UOL Notícias Internacional
 

21/02/2008

Sinais de estagflação da economia aumentam nos Estados Unidos

The New York Times
Graham Bowley
Ultimamente, muitas pessoas estão ouvindo um eco -talvez levemente, mas claramente audível- da estagflação dos anos 70.

Enquanto cai o crescimento econômico, os preços do petróleo e da gasolina estão atingindo novas altas recordes. O ouro está valorizando, juntamente com os preços de commodities básicos como trigo e aço. E na quarta-feira, com o mais recente relatório do governo sobre os preços ao consumidor, há sinais de que a inflação em geral, após anos de aumentos apenas modestos, pode estar acelerando.

Para o Federal Reserve (Fed, o banco central americano) e seu presidente, Ben S. Bernanke, tudo isto não poderia vir em pior momento. Com os mercados de crédito em desarranjo após o estouro da bolha imobiliária, Bernanke está reduzindo as taxas de juros em uma tentativa de conter os riscos de recessão.

Mas ao enfatizar acima de tudo a retomada do crescimento, o banco central americano, segundo alguns economistas e até mesmo alguns poucos diretores do Fed, poderá enfrentar um problema maior de inflação mais à frente.

"Eles estão reduzindo os juros com uma conta que será paga mais à frente", disse John Ryding, economista chefe para os Estados Unidos da Bear Stearns. "A pergunta não é, nós teremos inflação, mas quanto custará para recolocar o gênio na garrafa. Isto parece a estagflação dos anos 70."

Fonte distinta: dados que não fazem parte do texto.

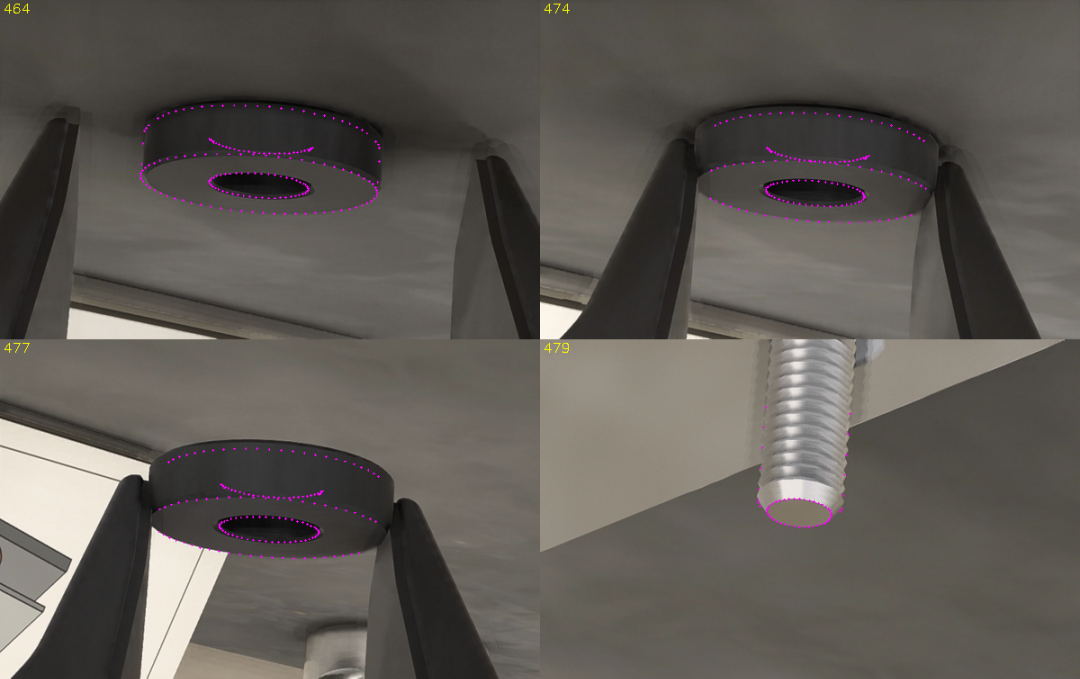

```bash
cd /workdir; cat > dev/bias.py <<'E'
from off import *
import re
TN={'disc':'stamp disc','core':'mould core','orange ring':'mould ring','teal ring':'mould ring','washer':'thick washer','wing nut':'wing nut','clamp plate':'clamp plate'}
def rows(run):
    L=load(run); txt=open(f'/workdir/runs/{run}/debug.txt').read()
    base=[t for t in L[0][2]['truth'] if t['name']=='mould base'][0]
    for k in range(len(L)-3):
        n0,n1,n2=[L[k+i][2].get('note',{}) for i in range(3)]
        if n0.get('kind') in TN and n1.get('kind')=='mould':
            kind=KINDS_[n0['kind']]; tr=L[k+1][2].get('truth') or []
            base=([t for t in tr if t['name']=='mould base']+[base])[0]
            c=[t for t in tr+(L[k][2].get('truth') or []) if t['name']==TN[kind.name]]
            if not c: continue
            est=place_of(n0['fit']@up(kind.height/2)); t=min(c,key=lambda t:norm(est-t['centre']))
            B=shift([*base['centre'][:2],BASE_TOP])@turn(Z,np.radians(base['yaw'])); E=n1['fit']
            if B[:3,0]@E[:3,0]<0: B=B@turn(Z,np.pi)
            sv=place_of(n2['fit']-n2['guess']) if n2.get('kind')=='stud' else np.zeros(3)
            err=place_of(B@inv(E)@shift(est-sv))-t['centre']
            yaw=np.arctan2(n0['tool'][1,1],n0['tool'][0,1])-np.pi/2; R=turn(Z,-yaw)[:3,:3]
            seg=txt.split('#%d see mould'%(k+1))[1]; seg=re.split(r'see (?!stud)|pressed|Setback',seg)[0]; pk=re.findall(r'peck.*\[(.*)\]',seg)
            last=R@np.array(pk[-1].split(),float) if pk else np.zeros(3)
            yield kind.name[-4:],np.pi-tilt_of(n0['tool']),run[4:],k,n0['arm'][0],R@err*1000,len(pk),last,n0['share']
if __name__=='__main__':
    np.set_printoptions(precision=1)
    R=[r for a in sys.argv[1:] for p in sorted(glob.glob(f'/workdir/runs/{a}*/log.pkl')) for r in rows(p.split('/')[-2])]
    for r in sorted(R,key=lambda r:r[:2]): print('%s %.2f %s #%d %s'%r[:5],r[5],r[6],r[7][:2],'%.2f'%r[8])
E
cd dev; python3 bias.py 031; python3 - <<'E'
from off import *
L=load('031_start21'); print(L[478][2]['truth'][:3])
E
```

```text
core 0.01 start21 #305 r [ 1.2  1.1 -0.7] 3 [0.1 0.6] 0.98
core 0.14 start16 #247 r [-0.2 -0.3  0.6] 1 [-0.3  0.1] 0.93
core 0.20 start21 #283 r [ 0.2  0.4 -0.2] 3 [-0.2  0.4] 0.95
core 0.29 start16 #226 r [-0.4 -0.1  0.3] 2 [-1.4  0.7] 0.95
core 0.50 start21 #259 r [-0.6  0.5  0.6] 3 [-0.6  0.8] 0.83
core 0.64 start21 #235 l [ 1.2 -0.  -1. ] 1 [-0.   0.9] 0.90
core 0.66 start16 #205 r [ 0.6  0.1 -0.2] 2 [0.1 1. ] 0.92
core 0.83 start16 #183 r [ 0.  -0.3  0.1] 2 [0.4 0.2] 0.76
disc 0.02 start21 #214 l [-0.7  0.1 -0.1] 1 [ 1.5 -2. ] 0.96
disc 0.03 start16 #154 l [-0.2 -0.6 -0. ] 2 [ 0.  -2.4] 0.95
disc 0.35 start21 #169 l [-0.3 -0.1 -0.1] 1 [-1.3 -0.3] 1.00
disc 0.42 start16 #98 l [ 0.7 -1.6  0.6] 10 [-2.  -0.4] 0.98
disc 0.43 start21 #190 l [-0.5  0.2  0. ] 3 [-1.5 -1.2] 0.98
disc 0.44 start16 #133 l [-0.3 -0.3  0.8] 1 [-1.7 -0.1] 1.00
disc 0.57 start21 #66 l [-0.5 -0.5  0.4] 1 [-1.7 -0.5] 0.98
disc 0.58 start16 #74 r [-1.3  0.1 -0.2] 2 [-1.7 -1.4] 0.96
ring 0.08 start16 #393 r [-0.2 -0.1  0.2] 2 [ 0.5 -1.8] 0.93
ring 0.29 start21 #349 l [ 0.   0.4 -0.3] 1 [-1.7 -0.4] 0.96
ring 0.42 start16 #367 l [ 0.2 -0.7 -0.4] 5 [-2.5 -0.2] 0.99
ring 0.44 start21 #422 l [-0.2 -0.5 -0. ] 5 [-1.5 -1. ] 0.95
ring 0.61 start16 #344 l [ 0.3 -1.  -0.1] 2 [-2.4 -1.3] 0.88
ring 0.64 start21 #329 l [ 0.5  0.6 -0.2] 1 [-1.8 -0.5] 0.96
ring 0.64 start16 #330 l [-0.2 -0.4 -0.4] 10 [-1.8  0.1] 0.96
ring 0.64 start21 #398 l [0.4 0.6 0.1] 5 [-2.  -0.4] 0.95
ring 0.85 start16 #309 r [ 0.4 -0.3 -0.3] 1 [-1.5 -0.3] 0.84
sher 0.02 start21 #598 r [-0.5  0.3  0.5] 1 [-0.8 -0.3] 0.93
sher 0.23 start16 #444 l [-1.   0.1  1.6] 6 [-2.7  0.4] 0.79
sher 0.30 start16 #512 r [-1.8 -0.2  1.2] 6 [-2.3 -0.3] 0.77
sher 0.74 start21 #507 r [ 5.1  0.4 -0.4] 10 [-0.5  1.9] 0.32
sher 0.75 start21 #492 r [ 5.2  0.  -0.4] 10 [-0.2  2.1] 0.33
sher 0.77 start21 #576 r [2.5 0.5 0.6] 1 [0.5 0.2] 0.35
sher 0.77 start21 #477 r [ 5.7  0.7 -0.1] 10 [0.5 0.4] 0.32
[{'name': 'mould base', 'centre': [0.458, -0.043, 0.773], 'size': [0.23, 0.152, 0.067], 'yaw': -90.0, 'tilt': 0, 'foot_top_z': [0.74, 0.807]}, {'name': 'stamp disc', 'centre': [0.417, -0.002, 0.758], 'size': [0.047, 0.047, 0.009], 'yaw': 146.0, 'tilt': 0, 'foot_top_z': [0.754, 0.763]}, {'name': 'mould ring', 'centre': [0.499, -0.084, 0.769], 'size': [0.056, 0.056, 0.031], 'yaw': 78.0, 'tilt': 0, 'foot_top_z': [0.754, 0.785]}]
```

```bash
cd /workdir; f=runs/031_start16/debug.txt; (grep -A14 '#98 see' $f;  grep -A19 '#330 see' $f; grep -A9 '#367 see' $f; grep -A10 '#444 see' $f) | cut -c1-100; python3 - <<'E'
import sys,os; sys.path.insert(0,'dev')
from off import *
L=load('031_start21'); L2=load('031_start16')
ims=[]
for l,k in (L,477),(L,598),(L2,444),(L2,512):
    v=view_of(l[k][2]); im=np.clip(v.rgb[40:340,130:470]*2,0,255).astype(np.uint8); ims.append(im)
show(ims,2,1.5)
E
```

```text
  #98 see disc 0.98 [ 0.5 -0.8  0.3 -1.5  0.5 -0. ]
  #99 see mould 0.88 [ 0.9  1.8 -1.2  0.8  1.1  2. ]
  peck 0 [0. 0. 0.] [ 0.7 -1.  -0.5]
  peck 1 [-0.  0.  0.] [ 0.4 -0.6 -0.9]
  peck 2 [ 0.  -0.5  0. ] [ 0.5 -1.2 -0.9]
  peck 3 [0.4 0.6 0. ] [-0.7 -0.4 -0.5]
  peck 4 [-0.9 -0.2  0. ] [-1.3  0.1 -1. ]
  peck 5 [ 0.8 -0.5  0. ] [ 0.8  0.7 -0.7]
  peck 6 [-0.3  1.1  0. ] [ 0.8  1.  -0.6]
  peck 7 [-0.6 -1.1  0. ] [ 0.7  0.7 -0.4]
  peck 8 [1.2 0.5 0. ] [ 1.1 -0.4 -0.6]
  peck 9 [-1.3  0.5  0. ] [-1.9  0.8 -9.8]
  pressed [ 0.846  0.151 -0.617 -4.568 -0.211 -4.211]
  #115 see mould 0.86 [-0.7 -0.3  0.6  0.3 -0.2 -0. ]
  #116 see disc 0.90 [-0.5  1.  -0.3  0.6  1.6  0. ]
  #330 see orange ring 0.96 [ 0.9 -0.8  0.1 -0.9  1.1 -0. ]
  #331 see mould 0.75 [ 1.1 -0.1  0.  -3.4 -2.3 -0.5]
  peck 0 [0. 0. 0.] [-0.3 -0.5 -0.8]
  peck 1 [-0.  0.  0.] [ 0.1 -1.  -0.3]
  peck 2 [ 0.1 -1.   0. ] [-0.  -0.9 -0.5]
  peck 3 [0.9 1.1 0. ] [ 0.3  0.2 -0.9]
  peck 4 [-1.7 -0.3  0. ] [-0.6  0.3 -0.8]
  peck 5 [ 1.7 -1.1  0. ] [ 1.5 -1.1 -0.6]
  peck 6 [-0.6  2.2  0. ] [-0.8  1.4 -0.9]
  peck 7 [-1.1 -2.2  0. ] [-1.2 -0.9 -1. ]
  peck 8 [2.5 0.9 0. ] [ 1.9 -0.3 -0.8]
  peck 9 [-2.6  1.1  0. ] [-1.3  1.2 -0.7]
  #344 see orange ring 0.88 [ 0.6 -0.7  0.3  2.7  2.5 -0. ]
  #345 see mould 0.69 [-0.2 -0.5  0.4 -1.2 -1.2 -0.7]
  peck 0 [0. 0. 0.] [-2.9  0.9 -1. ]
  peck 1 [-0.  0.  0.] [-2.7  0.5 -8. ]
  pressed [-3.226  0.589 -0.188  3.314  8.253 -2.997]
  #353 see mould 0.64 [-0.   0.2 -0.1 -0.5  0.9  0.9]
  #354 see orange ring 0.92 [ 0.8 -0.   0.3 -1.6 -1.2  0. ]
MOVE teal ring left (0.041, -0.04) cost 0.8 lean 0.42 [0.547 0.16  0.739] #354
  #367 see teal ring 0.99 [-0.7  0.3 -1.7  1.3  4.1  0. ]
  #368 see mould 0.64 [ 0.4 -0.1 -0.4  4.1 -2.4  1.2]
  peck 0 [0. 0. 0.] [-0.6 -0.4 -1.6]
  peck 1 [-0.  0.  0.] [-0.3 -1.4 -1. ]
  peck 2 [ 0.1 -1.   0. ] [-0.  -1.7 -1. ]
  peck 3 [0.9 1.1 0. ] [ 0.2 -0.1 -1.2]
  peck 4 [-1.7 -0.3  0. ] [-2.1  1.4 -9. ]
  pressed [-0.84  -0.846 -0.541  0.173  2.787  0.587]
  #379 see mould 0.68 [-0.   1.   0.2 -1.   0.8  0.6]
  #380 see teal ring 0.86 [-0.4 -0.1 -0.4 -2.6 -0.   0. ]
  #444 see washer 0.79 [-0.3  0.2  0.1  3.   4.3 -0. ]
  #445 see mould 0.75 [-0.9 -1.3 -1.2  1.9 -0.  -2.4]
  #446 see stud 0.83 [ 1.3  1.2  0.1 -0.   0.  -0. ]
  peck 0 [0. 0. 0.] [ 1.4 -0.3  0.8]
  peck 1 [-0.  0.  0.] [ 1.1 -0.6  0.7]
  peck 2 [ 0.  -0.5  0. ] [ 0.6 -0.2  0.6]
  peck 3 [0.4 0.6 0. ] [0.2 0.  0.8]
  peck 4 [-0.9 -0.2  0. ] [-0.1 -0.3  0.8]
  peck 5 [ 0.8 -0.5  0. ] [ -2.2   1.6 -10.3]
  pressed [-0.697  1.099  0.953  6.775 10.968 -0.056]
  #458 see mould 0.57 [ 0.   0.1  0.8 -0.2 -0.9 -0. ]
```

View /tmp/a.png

Nos últimos 12 meses, os preços ao consumidor subiram em média 4,3%, segundo o Departamento do Trabalho. A inflação no núcleo do índice de preços ao consumidor, que exclui alimentos e combustíveis, foi 2,5% maior do que em janeiro do que no ano anterior, significativamente acima da zona de conforto não oficial de 1% a 2% de índice de inflação. Isto está longe das taxas de inflação de dois dígitos que às vezes agrediam a economia nos anos 70, mas ainda assim é preocupante.

Analistas como Ryding dizem que ao tolerar esses aumentos de preço e até mesmo permitir que acelerem, o Fed está colocando em risco sua credibilidade duramente conquistada como combatente da inflação, que no final exigirá um aumento maior do que o habitual das taxas de juro para conter os danos.

A maioria dos economistas ainda espera que o comitê de política do Fed cortará novamente as taxas de juros quando se reunir em 18 de março, aquela que seria a sexta redução desde setembro. Mas os temores de uma volta da inflação ressaltam as decisões difíceis que o banco central agora enfrenta.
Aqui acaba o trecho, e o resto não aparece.